It would be nice if SCOTUS would GVR and say “The 2A applies outside of the home. That clear enough, you anti-civil rights pieces of crap?”

yellowfin
01-05-2011, 4:09 PM
If I had to guess, this will actually help the Woollard case by demanding that MD be corrected on the issue. I hope these fools pissed off the SCOTUS as much as possible so they'll slap them even harder, maybe make stronger rulings addressing any and all procedural impediments as not only unconstitutional but directly 1983 violations.

wildhawker
01-05-2011, 4:41 PM
It would be nice if SCOTUS would GVR and say “The 2A applies outside of the home. That clear enough, you anti-civil rights pieces of crap?”

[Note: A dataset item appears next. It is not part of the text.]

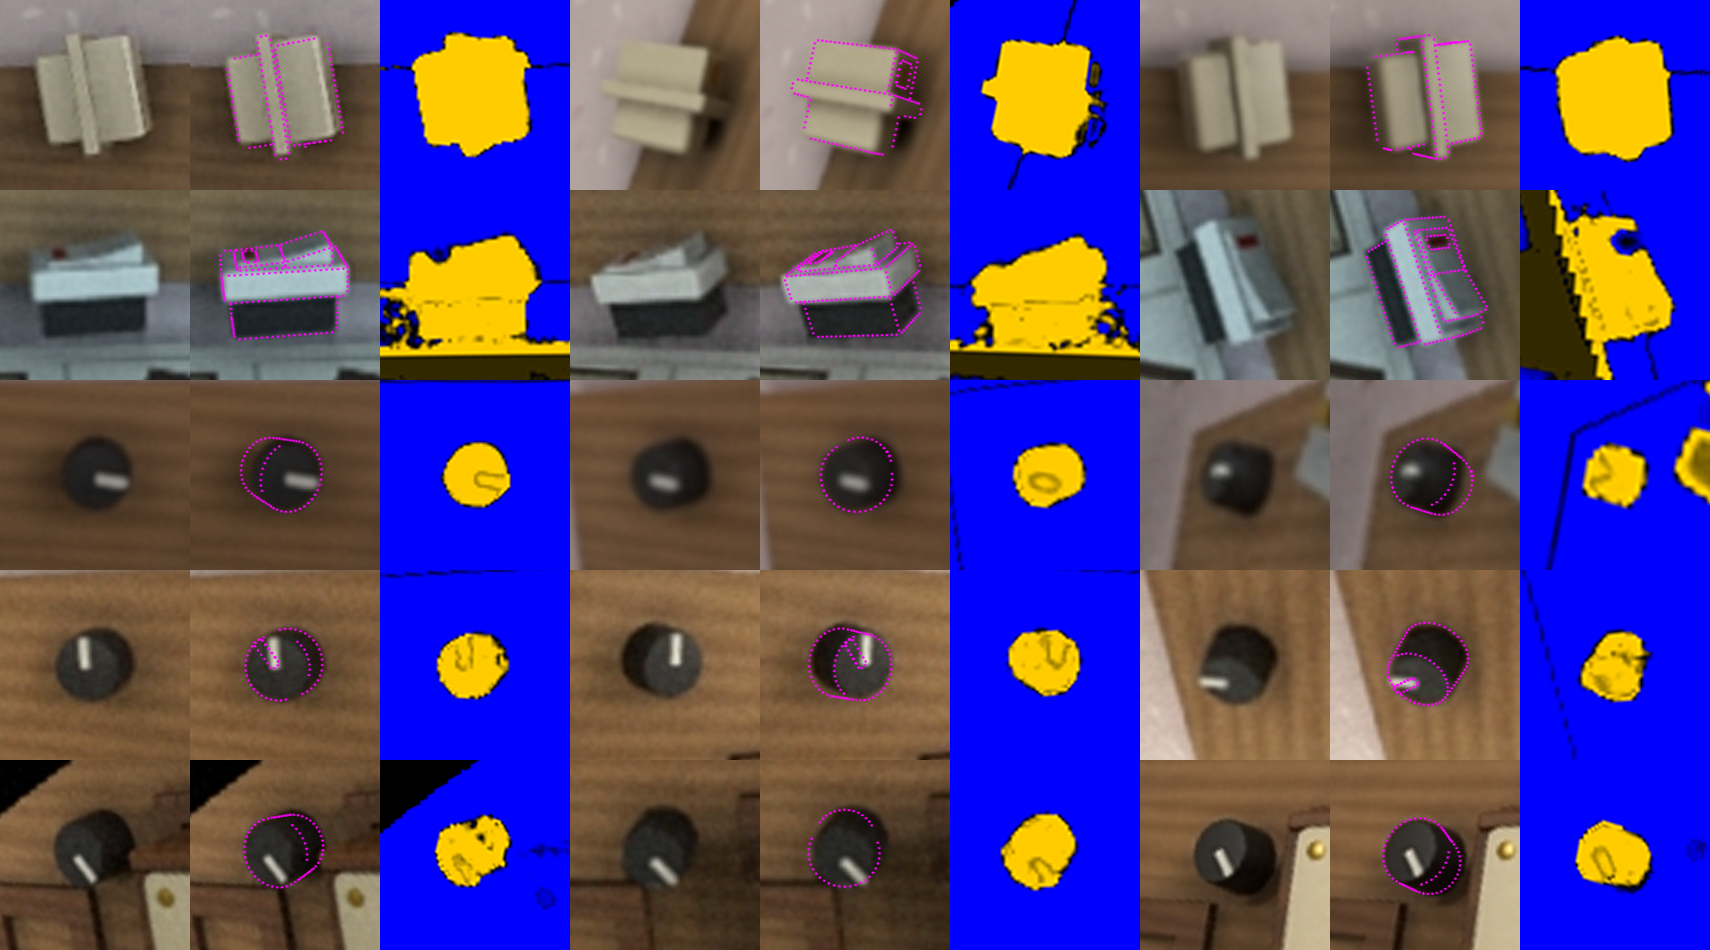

I want Scalia to write this one. :43:

press1280
01-05-2011, 4:43 PM
Not suprising. However I would say the decision did several times reference that Williams didn't apply for a permit, so all his testimony about being denied went down the toilet.
BTW-the concurrence at least got it somewhat correct and seems to be implying that SCOTUS will strike down a restrictive permit system. If anyone saw the video of the oral arguments, I'm betting this is from the old white guy who refuted MD's AG's testimony about them approving 93% of applications.
"While I agree with the majority that the Petitioner’s conviction should be affirmed,
I would not hold that the Petitioner’s conduct is “outside of the scope of the Second
Amendment.” I would affirm on the ground that, although the Second Amendment is
applicable to an “on the street” possession of a handgun, that Amendment is satisfied by a
statute that places reasonable restrictions on the constitutional right to bear arms."

Wherryj
01-05-2011, 5:00 PM
I don't see this logic. . . we don't have a full right, because we didn't ask for the privilege?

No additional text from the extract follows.